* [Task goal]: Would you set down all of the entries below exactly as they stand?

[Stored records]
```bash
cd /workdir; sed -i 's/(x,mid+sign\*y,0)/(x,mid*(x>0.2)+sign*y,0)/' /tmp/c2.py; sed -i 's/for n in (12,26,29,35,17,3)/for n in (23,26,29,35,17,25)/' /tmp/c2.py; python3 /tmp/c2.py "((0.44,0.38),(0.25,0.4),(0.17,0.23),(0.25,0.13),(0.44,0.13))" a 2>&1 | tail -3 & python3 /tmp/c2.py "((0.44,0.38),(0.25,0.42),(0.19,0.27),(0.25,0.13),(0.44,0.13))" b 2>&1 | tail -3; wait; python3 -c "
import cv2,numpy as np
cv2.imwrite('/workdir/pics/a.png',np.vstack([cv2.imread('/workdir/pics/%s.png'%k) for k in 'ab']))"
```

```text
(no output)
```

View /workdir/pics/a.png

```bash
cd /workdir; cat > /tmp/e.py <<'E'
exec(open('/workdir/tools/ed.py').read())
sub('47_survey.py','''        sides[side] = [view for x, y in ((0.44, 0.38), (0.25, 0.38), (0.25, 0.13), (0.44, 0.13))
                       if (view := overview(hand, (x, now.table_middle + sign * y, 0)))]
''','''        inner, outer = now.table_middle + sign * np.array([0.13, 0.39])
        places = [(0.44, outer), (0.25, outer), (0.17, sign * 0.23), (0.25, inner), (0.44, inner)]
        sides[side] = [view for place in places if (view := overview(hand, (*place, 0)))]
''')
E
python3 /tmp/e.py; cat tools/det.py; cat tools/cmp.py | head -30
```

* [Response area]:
```bash
cd /workdir; sed -i 's/(x,mid+sign\*y,0)/(x,mid*(x>0.2)+sign*y,0)/' /tmp/c2.py; sed -i 's/for n in (12,26,29,35,17,3)/for n in (23,26,29,35,17,25)/' /tmp/c2.py; python3 /tmp/c2.py "((0.44,0.38),(0.25,0.4),(0.17,0.23),(0.25,0.13),(0.44,0.13))" a 2>&1 | tail -3 & python3 /tmp/c2.py "((0.44,0.38),(0.25,0.42),(0.19,0.27),(0.25,0.13),(0.44,0.13))" b 2>&1 | tail -3; wait; python3 -c "
import cv2,numpy as np
cv2.imwrite('/workdir/pics/a.png',np.vstack([cv2.imread('/workdir/pics/%s.png'%k) for k in 'ab']))"
```

```text
(no output)
```

View /workdir/pics/a.png

```bash
cd /workdir; cat > /tmp/e.py <<'E'
exec(open('/workdir/tools/ed.py').read())
sub('47_survey.py','''        sides[side] = [view for x, y in ((0.44, 0.38), (0.25, 0.38), (0.25, 0.13), (0.44, 0.13))
                       if (view := overview(hand, (x, now.table_middle + sign * y, 0)))]
''','''        inner, outer = now.table_middle + sign * np.array([0.13, 0.39])
        places = [(0.44, outer), (0.25, outer), (0.17, sign * 0.23), (0.25, inner), (0.44, inner)]
        sides[side] = [view for place in places if (view := overview(hand, (*place, 0)))]
''')
E
python3 /tmp/e.py; cat tools/det.py; cat tools/cmp.py | head -30
```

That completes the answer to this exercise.